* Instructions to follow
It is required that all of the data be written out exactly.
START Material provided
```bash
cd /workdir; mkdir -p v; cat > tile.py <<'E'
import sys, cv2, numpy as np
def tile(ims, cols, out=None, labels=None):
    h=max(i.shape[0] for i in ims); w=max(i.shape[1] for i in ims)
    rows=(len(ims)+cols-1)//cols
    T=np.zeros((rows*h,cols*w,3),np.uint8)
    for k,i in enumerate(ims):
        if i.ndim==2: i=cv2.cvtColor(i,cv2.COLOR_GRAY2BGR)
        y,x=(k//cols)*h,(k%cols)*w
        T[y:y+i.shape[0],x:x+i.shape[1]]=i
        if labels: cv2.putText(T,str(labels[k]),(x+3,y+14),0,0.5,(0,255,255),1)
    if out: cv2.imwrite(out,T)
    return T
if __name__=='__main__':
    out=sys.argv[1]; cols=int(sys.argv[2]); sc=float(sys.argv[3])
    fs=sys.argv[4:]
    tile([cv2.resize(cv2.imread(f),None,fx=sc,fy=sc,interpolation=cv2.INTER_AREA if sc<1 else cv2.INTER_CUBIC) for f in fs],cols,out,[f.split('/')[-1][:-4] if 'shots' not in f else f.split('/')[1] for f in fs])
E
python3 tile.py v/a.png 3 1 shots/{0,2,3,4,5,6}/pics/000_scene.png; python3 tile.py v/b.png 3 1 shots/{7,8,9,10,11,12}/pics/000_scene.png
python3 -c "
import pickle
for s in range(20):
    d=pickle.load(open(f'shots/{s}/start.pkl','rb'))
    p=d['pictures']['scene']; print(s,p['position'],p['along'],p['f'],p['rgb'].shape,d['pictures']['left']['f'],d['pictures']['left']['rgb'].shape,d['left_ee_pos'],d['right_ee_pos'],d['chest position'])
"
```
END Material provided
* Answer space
```bash
cd /workdir; mkdir -p v; cat > tile.py <<'E'
import sys, cv2, numpy as np
def tile(ims, cols, out=None, labels=None):
    h=max(i.shape[0] for i in ims); w=max(i.shape[1] for i in ims)
    rows=(len(ims)+cols-1)//cols
    T=np.zeros((rows*h,cols*w,3),np.uint8)
    for k,i in enumerate(ims):
        if i.ndim==2: i=cv2.cvtColor(i,cv2.COLOR_GRAY2BGR)
        y,x=(k//cols)*h,(k%cols)*w
        T[y:y+i.shape[0],x:x+i.shape[1]]=i
        if labels: cv2.putText(T,str(labels[k]),(x+3,y+14),0,0.5,(0,255,255),1)
    if out: cv2.imwrite(out,T)
    return T
if __name__=='__main__':
    out=sys.argv[1]; cols=int(sys.argv[2]); sc=float(sys.argv[3])
    fs=sys.argv[4:]
    tile([cv2.resize(cv2.imread(f),None,fx=sc,fy=sc,interpolation=cv2.INTER_AREA if sc<1 else cv2.INTER_CUBIC) for f in fs],cols,out,[f.split('/')[-1][:-4] if 'shots' not in f else f.split('/')[1] for f in fs])
E
python3 tile.py v/a.png 3 1 shots/{0,2,3,4,5,6}/pics/000_scene.png; python3 tile.py v/b.png 3 1 shots/{7,8,9,10,11,12}/pics/000_scene.png
python3 -c "
import pickle
for s in range(20):
    d=pickle.load(open(f'shots/{s}/start.pkl','rb'))
    p=d['pictures']['scene']; print(s,p['position'],p['along'],p['f'],p['rgb'].shape,d['pictures']['left']['f'],d['pictures']['left']['rgb'].shape,d['left_ee_pos'],d['right_ee_pos'],d['chest position'])
"
```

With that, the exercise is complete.